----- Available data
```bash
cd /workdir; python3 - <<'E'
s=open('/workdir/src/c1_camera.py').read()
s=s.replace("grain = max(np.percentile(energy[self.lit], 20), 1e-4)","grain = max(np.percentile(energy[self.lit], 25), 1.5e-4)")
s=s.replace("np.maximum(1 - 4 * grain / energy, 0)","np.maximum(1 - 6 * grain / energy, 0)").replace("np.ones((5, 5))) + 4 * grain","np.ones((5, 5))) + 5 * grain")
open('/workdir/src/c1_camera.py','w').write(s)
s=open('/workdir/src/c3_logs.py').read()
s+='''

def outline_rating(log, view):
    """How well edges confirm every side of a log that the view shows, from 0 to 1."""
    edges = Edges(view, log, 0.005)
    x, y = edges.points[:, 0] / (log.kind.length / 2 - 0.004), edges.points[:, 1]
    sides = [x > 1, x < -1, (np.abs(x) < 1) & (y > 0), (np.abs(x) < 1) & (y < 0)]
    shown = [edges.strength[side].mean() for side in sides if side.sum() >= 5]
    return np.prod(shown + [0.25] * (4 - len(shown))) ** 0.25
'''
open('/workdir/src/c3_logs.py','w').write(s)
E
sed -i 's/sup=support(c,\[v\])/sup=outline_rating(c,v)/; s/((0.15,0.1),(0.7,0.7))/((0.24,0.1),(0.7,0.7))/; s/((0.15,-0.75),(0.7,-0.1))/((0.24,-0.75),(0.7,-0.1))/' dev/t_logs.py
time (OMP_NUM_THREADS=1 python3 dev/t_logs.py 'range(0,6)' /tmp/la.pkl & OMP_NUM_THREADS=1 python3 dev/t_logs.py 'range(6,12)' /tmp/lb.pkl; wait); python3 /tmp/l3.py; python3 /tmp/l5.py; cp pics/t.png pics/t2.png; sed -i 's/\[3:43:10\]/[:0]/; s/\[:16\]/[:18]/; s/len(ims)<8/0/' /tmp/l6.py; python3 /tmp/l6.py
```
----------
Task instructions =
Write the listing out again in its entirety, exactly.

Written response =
```bash
cd /workdir; python3 - <<'E'
s=open('/workdir/src/c1_camera.py').read()
s=s.replace("grain = max(np.percentile(energy[self.lit], 20), 1e-4)","grain = max(np.percentile(energy[self.lit], 25), 1.5e-4)")
s=s.replace("np.maximum(1 - 4 * grain / energy, 0)","np.maximum(1 - 6 * grain / energy, 0)").replace("np.ones((5, 5))) + 4 * grain","np.ones((5, 5))) + 5 * grain")
open('/workdir/src/c1_camera.py','w').write(s)
s=open('/workdir/src/c3_logs.py').read()
s+='''

def outline_rating(log, view):
    """How well edges confirm every side of a log that the view shows, from 0 to 1."""
    edges = Edges(view, log, 0.005)
    x, y = edges.points[:, 0] / (log.kind.length / 2 - 0.004), edges.points[:, 1]
    sides = [x > 1, x < -1, (np.abs(x) < 1) & (y > 0), (np.abs(x) < 1) & (y < 0)]
    shown = [edges.strength[side].mean() for side in sides if side.sum() >= 5]
    return np.prod(shown + [0.25] * (4 - len(shown))) ** 0.25
'''
open('/workdir/src/c3_logs.py','w').write(s)
E
sed -i 's/sup=support(c,\[v\])/sup=outline_rating(c,v)/; s/((0.15,0.1),(0.7,0.7))/((0.24,0.1),(0.7,0.7))/; s/((0.15,-0.75),(0.7,-0.1))/((0.24,-0.75),(0.7,-0.1))/' dev/t_logs.py
time (OMP_NUM_THREADS=1 python3 dev/t_logs.py 'range(0,6)' /tmp/la.pkl & OMP_NUM_THREADS=1 python3 dev/t_logs.py 'range(6,12)' /tmp/lb.pkl; wait); python3 /tmp/l3.py; python3 /tmp/l5.py; cp pics/t.png pics/t2.png; sed -i 's/\[3:43:10\]/[:0]/; s/\[:16\]/[:18]/; s/len(ims)<8/0/' /tmp/l6.py; python3 /tmp/l6.py
```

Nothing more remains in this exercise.